Highlanders in the News: Week of Jan. 24
Every week, our Highlanders are using their education to do extraordinary things. Here, we’ll highlight some notable mentions from local, regional, national and international news media. Whether our students, alumni, faculty and staff are featured as subject matter experts in high-profile stories or simply helping make the world a better place, we’ll feature their stories.
COSD grad joins Ashe Memorial staff
A Highlander will undertake the challenges of restoring and clarifying the voices of patients who suffer difficulty speaking.
Hannah Copeland Osborne, M.S. ’16, has joined the rehabilitation services department at Ashe Memorial Hospital in North Carolina as a speech language pathologist.

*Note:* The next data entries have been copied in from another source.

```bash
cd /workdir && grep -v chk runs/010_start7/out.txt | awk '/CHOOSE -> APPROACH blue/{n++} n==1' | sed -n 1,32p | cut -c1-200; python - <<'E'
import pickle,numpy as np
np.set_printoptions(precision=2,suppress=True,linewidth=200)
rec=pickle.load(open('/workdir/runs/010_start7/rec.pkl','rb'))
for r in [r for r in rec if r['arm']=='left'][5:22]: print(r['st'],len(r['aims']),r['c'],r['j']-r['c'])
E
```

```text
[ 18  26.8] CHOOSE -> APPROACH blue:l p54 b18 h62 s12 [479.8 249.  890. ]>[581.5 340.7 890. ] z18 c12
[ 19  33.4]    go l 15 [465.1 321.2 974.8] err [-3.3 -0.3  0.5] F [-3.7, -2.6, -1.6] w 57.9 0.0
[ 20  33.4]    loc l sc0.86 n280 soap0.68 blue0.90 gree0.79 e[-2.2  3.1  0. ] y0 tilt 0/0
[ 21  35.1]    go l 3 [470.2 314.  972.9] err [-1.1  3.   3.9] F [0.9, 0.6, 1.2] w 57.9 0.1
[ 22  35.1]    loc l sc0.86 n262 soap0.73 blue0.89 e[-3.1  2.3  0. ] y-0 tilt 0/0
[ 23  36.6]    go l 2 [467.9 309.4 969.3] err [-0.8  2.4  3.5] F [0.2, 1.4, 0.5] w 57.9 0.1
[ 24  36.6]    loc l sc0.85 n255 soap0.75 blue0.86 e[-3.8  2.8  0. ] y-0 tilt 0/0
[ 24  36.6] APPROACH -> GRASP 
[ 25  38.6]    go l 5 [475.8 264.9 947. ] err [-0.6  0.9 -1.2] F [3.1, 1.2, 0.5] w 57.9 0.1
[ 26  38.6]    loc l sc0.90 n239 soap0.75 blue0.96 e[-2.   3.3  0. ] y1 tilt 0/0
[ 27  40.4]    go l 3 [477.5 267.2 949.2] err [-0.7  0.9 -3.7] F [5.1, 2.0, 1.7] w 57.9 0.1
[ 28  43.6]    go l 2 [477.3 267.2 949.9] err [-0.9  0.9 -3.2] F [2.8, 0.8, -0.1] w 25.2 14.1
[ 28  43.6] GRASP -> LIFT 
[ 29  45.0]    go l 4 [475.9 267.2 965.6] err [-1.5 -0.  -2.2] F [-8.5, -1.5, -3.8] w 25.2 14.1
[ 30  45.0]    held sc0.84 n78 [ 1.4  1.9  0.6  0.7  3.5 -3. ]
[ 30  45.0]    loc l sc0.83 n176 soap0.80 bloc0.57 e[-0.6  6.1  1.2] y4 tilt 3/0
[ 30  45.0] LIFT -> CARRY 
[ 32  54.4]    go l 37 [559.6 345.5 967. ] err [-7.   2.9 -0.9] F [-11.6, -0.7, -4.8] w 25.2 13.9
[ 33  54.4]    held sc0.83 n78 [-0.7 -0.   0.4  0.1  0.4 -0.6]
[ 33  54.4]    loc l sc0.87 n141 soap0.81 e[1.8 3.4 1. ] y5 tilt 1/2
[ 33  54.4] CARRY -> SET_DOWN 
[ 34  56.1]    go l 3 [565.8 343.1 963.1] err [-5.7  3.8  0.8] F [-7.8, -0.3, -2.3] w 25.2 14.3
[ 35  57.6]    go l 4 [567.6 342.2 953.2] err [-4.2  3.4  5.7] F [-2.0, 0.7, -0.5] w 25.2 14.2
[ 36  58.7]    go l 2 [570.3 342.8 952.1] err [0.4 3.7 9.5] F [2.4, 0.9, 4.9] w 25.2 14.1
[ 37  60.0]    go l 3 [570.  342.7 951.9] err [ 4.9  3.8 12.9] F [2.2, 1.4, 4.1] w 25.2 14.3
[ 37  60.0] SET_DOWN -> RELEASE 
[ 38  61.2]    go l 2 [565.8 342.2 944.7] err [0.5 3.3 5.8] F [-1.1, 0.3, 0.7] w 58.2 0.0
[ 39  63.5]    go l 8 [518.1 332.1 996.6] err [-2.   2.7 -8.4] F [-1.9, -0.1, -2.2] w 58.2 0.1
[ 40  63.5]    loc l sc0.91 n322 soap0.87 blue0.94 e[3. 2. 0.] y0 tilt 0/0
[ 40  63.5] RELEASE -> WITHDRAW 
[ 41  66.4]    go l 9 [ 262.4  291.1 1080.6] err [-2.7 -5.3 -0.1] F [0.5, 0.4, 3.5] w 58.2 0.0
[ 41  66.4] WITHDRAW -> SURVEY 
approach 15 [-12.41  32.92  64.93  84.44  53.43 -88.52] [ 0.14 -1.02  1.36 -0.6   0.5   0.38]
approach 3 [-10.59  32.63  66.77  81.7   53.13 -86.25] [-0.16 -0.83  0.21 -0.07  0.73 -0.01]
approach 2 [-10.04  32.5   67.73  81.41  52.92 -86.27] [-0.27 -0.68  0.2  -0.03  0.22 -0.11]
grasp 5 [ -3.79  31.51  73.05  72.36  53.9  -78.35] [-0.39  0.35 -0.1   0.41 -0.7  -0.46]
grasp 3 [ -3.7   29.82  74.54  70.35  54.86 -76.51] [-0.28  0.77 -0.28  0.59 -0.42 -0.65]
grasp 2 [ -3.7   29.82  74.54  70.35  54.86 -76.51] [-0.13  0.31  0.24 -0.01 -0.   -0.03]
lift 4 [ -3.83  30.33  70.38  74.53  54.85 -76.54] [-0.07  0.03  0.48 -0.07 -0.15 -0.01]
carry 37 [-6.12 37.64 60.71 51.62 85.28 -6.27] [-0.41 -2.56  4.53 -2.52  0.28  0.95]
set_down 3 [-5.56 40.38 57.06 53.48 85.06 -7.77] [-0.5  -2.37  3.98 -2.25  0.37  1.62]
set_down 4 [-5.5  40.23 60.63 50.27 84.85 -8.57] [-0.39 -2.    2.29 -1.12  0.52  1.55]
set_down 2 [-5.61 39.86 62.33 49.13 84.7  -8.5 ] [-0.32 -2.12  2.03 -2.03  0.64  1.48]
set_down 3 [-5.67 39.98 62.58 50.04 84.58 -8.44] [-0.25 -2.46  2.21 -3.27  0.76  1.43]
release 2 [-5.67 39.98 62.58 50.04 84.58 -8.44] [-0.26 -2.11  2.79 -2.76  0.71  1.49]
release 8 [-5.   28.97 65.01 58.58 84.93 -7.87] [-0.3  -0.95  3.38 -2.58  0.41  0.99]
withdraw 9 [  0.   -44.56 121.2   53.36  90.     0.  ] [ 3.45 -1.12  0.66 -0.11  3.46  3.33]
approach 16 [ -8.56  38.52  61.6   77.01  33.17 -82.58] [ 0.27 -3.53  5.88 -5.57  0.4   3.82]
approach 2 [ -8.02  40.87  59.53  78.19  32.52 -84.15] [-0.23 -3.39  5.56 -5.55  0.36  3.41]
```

Osborne, who earned her master’s degree in communication sciences and disorders at Radford University, specializes in working with those who have suffered strokes, traumatic brain injuries, degrees of cognitive impairment following surgery and other ailments that affect speech, according to a Dec. 27 article in the Ashe Post & Times.
She utilizes VitalStim Therapy, which uses neuromuscular electrical stimulation to treat dysphagia, the story said.
“Osborne is able to help the muscles unfreeze while increasing speech intelligence and regenerating a patient’s ability to swallow,” said the Post & Times.
“No two cases are the same, so it’s important to balance [patients’] wishes while medically giving them what they need,” Osborne told the newspaper. “I really enjoy helping people and increasing people’s quality of life.”
Osborne previously served as the program director for Westwood Hills Nursing and Rehabilitation in Wilkesboro, North Carolina.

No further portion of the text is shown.